CLASSICAL Archives

Moderated Classical Music List

CLASSICAL@COMMUNITY.LSOFT.COM

Options: Use Forum View

Use Monospaced Font
Show Text Part by Default
Show All Mail Headers

Message: [<< First] [< Prev] [Next >] [Last >>]
Topic: [<< First] [< Prev] [Next >] [Last >>]
Author: [<< First] [< Prev] [Next >] [Last >>]

Print Reply
Subject:
From:
Stirling Newberry <[log in to unmask]>
Date:
Fri, 18 May 2001 23:24:35 -0400
Content-Type:
text/plain
Parts/Attachments:
text/plain (50 lines)
Robert Peters responds to Len Fehskens:

>>Once again I am reminded that I am in the company of sophisticates in
>>comparison to whom I have wooden ears.  I go to concerts regularly, even
>>Boston Symphony Orchestra concerts conducted by the routinely maligned
>>Seiji Ozawa, and I am enthralled.  I have to wonder how my wooden ears
>>give me so much more pleasure than those capable of making such exquisite
>>distinctions that my experiences are "lifeless" to them.
>
>Well, the answer is easy: your ears may be wooden (what I doubt), but your
>heart surely is not.  Ah, I think the final circle of hell for every music
>lover is to become an expert.  I like what I like and I don't care if an
>"expert" (and all the experts are so highly subjective) dooms the artists
>who make an impact on me.

Once upon a time, a very long time ago, in a country that does not exist
anymore, a famous composer of serious music looked at a waltz.  He sighed,
and wrote "Not, unfortunately, by Johannes Brahms".
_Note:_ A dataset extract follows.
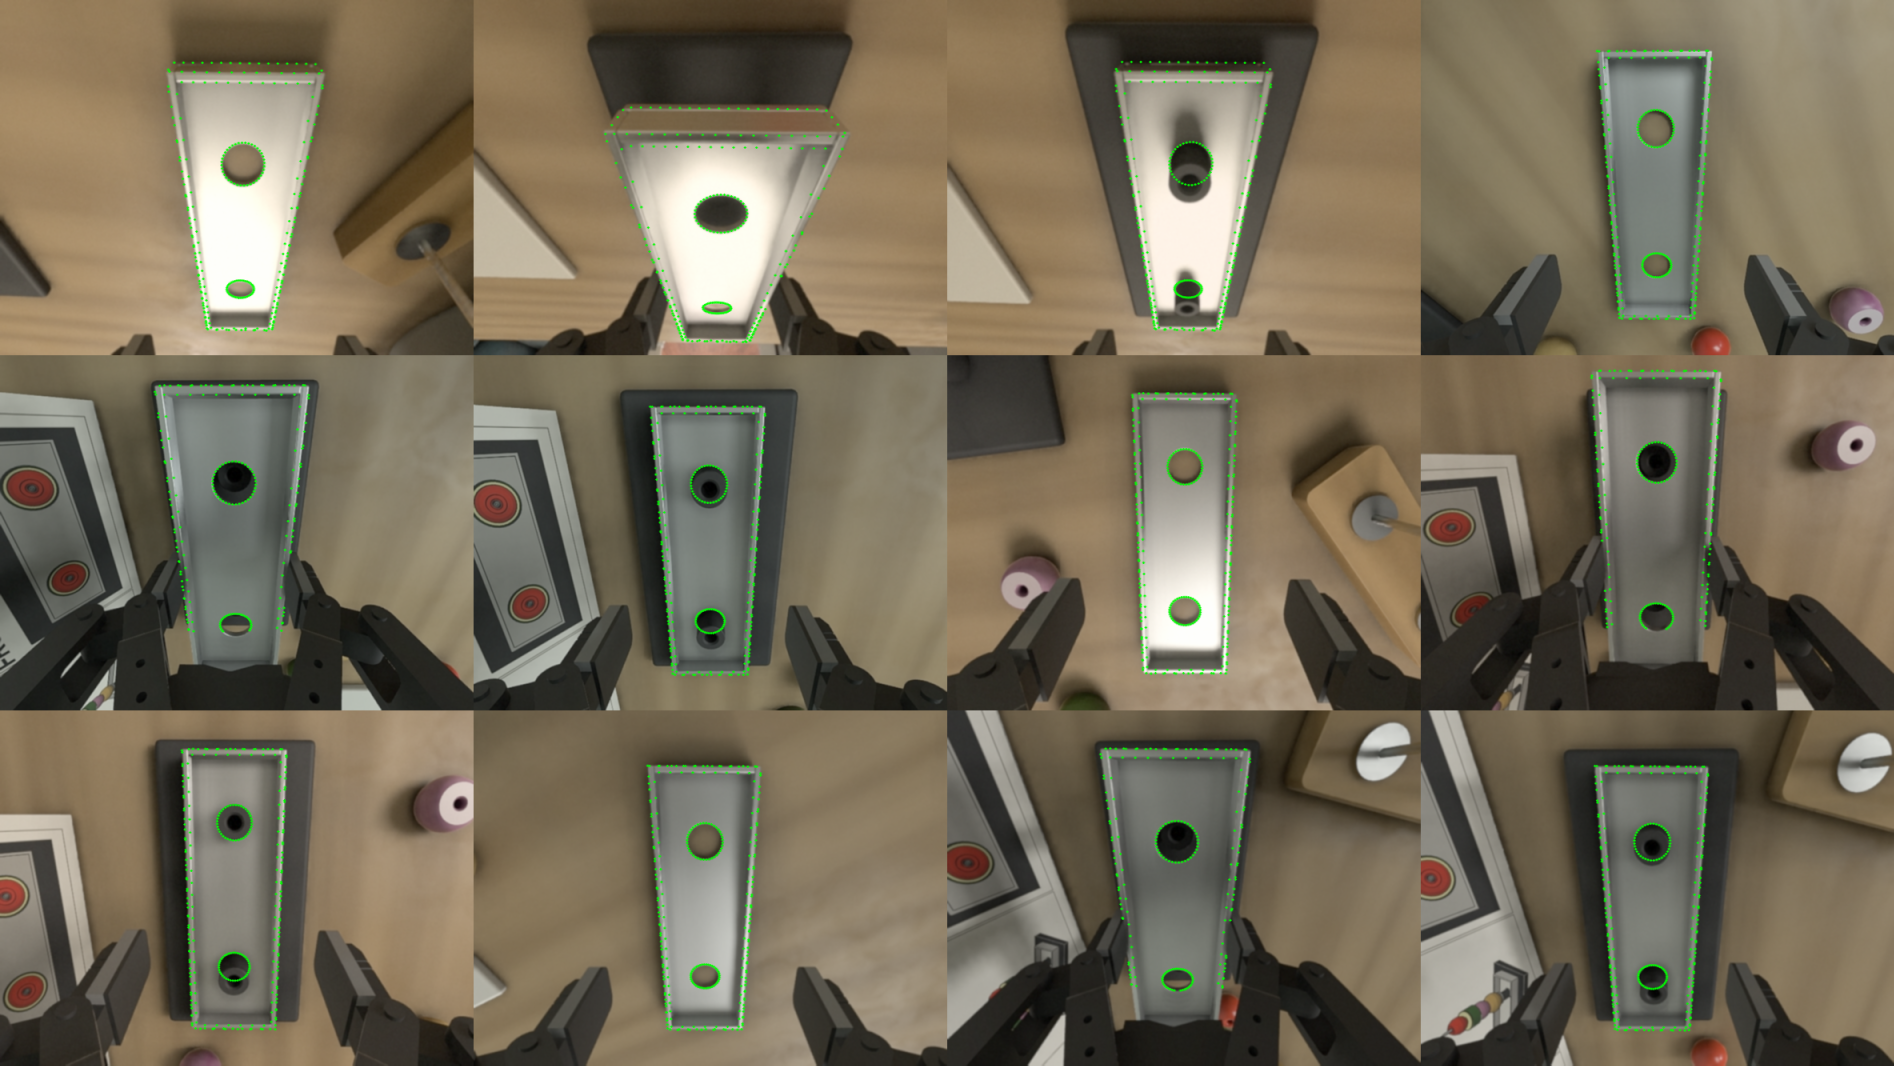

There are many who seem to worry that if their tastes become refined,
they will lose the ability to be moved by that which is not refined.  This
impression is reinforced by snobs of all varieties, who need a reason to
justify their having become snobs.

While to some extent this is true, one will find that cheap tricks and
shoddy work do dim in ones eyes a great deal, that it is largely false.
One will see that it is as difficult to come up with a swooping good tune
as it is a symphonic theme, as difficult to come up with a good minimalist
pattern as it is a tone row with potential, as much an acheivement to be an
Offenbach as a Verdi.  Comedy and tragedy are two faces of the same mask.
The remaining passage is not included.